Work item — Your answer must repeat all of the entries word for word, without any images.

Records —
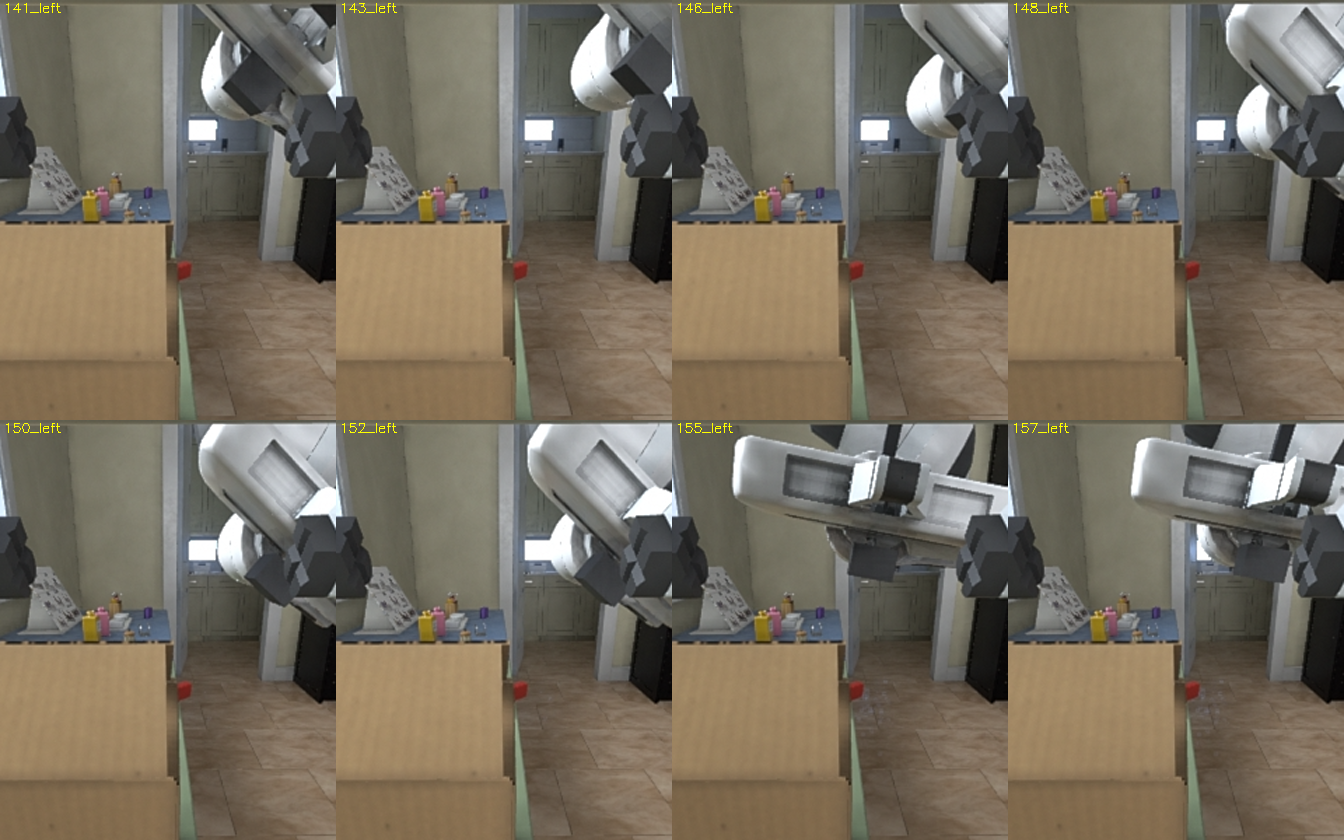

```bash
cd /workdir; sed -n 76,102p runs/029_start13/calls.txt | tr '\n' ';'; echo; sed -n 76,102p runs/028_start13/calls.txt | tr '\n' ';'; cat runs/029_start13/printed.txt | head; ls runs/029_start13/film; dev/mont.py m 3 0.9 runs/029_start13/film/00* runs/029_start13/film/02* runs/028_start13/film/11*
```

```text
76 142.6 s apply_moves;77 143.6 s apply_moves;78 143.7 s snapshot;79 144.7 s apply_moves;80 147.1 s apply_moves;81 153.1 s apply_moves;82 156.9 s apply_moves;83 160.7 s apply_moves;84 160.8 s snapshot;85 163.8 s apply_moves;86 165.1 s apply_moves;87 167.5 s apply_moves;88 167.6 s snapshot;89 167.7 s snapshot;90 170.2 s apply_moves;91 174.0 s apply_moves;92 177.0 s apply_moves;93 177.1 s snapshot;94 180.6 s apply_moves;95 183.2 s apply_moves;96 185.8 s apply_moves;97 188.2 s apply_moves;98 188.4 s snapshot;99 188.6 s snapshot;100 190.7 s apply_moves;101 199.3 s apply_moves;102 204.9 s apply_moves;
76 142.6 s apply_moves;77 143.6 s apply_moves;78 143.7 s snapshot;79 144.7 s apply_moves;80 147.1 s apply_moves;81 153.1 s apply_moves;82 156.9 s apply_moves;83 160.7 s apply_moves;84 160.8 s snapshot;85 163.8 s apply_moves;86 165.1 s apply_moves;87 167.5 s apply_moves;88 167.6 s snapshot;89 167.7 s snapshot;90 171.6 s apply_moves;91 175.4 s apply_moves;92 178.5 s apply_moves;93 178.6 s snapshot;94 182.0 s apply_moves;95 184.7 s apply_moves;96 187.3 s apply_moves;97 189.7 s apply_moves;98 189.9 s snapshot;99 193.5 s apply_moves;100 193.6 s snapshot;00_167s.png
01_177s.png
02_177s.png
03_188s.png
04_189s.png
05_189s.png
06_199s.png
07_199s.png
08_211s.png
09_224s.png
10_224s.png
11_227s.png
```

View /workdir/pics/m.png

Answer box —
```bash
cd /workdir; sed -n 76,102p runs/029_start13/calls.txt | tr '\n' ';'; echo; sed -n 76,102p runs/028_start13/calls.txt | tr '\n' ';'; cat runs/029_start13/printed.txt | head; ls runs/029_start13/film; dev/mont.py m 3 0.9 runs/029_start13/film/00* runs/029_start13/film/02* runs/028_start13/film/11*
```

```text
76 142.6 s apply_moves;77 143.6 s apply_moves;78 143.7 s snapshot;79 144.7 s apply_moves;80 147.1 s apply_moves;81 153.1 s apply_moves;82 156.9 s apply_moves;83 160.7 s apply_moves;84 160.8 s snapshot;85 163.8 s apply_moves;86 165.1 s apply_moves;87 167.5 s apply_moves;88 167.6 s snapshot;89 167.7 s snapshot;90 170.2 s apply_moves;91 174.0 s apply_moves;92 177.0 s apply_moves;93 177.1 s snapshot;94 180.6 s apply_moves;95 183.2 s apply_moves;96 185.8 s apply_moves;97 188.2 s apply_moves;98 188.4 s snapshot;99 188.6 s snapshot;100 190.7 s apply_moves;101 199.3 s apply_moves;102 204.9 s apply_moves;
76 142.6 s apply_moves;77 143.6 s apply_moves;78 143.7 s snapshot;79 144.7 s apply_moves;80 147.1 s apply_moves;81 153.1 s apply_moves;82 156.9 s apply_moves;83 160.7 s apply_moves;84 160.8 s snapshot;85 163.8 s apply_moves;86 165.1 s apply_moves;87 167.5 s apply_moves;88 167.6 s snapshot;89 167.7 s snapshot;90 171.6 s apply_moves;91 175.4 s apply_moves;92 178.5 s apply_moves;93 178.6 s snapshot;94 182.0 s apply_moves;95 184.7 s apply_moves;96 187.3 s apply_moves;97 189.7 s apply_moves;98 189.9 s snapshot;99 193.5 s apply_moves;100 193.6 s snapshot;00_167s.png
01_177s.png
02_177s.png
03_188s.png
04_189s.png
05_189s.png
06_199s.png
07_199s.png
08_211s.png
09_224s.png
10_224s.png
11_227s.png
```

View /workdir/pics/m.png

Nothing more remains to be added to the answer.